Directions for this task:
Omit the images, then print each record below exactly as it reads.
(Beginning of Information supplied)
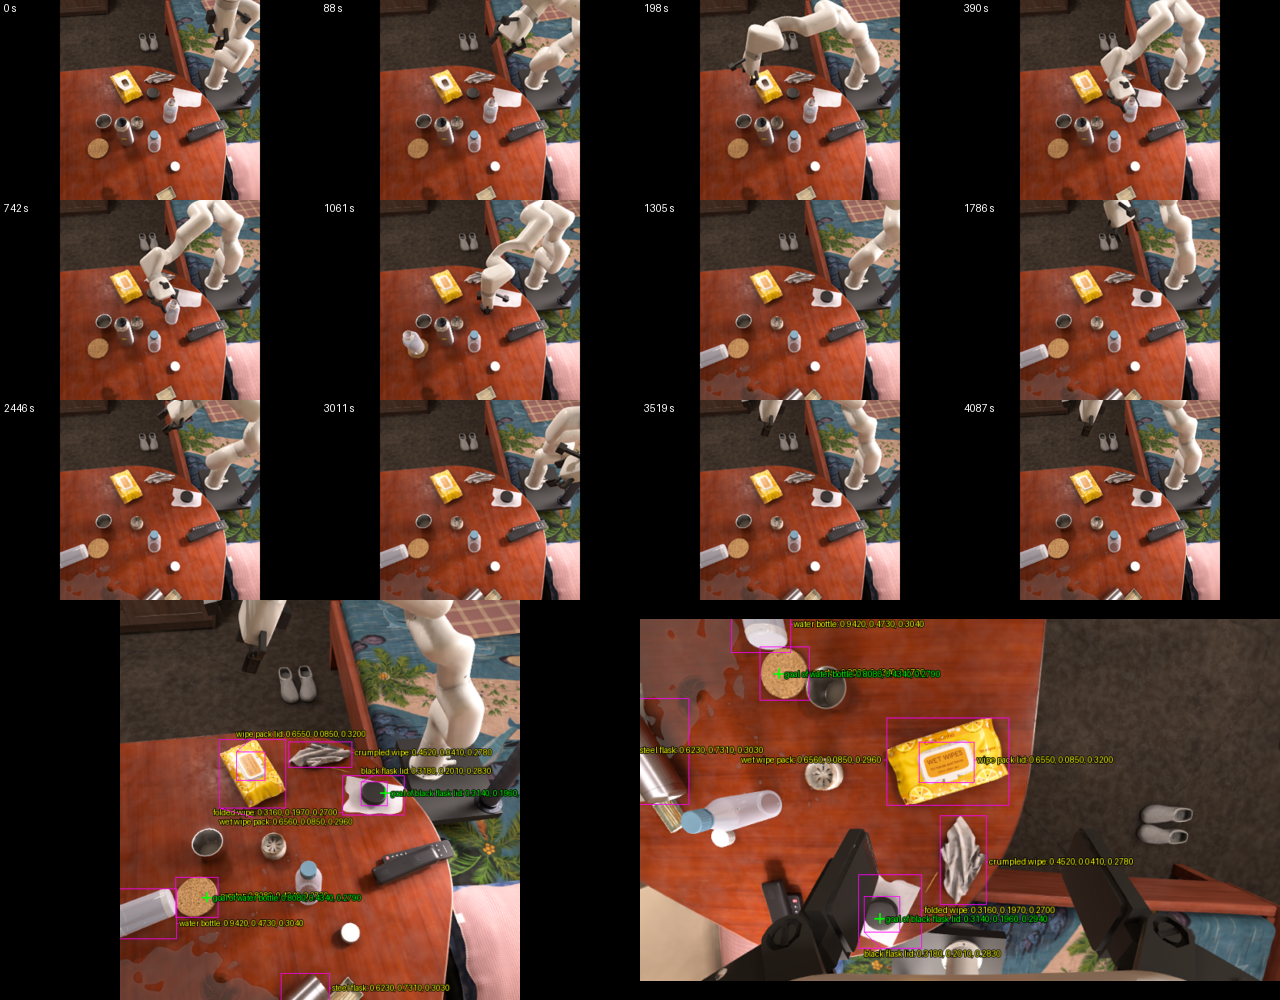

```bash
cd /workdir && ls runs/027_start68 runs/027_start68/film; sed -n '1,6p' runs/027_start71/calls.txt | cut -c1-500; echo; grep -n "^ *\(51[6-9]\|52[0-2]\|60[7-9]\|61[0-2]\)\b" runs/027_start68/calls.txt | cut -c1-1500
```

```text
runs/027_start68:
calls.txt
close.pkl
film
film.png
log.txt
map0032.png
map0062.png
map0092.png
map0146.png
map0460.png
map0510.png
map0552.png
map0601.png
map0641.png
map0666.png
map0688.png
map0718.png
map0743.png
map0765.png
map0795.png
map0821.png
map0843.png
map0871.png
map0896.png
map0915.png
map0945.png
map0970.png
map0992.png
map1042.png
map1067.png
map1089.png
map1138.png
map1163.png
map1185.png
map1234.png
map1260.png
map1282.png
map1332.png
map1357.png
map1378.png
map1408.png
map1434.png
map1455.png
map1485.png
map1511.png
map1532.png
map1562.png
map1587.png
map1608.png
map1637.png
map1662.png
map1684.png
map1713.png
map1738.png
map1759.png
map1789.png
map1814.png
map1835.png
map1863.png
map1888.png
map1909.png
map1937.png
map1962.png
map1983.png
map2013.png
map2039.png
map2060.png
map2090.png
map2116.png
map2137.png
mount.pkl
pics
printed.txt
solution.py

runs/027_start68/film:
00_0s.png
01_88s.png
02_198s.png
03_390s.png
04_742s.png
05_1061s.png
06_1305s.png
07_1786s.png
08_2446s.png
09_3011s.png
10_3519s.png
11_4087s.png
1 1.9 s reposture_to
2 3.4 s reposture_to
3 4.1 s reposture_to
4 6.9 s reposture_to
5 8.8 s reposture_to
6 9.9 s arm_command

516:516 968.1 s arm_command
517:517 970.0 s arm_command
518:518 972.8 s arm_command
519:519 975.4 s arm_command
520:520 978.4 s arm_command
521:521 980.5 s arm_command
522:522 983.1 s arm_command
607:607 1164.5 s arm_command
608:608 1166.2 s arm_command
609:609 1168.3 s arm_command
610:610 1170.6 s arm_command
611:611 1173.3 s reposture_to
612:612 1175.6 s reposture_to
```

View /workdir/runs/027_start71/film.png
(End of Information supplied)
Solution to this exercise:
```bash
cd /workdir && ls runs/027_start68 runs/027_start68/film; sed -n '1,6p' runs/027_start71/calls.txt | cut -c1-500; echo; grep -n "^ *\(51[6-9]\|52[0-2]\|60[7-9]\|61[0-2]\)\b" runs/027_start68/calls.txt | cut -c1-1500
```

```text
runs/027_start68:
calls.txt
close.pkl
film
film.png
log.txt
map0032.png
map0062.png
map0092.png
map0146.png
map0460.png
map0510.png
map0552.png
map0601.png
map0641.png
map0666.png
map0688.png
map0718.png
map0743.png
map0765.png
map0795.png
map0821.png
map0843.png
map0871.png
map0896.png
map0915.png
map0945.png
map0970.png
map0992.png
map1042.png
map1067.png
map1089.png
map1138.png
map1163.png
map1185.png
map1234.png
map1260.png
map1282.png
map1332.png
map1357.png
map1378.png
map1408.png
map1434.png
map1455.png
map1485.png
map1511.png
map1532.png
map1562.png
map1587.png
map1608.png
map1637.png
map1662.png
map1684.png
map1713.png
map1738.png
map1759.png
map1789.png
map1814.png
map1835.png
map1863.png
map1888.png
map1909.png
map1937.png
map1962.png
map1983.png
map2013.png
map2039.png
map2060.png
map2090.png
map2116.png
map2137.png
mount.pkl
pics
printed.txt
solution.py

runs/027_start68/film:
00_0s.png
01_88s.png
02_198s.png
03_390s.png
04_742s.png
05_1061s.png
06_1305s.png
07_1786s.png
08_2446s.png
09_3011s.png
10_3519s.png
11_4087s.png
1 1.9 s reposture_to
2 3.4 s reposture_to
3 4.1 s reposture_to
4 6.9 s reposture_to
5 8.8 s reposture_to
6 9.9 s arm_command

516:516 968.1 s arm_command
517:517 970.0 s arm_command
518:518 972.8 s arm_command
519:519 975.4 s arm_command
520:520 978.4 s arm_command
521:521 980.5 s arm_command
522:522 983.1 s arm_command
607:607 1164.5 s arm_command
608:608 1166.2 s arm_command
609:609 1168.3 s arm_command
610:610 1170.6 s arm_command
611:611 1173.3 s reposture_to
612:612 1175.6 s reposture_to
```

View /workdir/runs/027_start71/film.png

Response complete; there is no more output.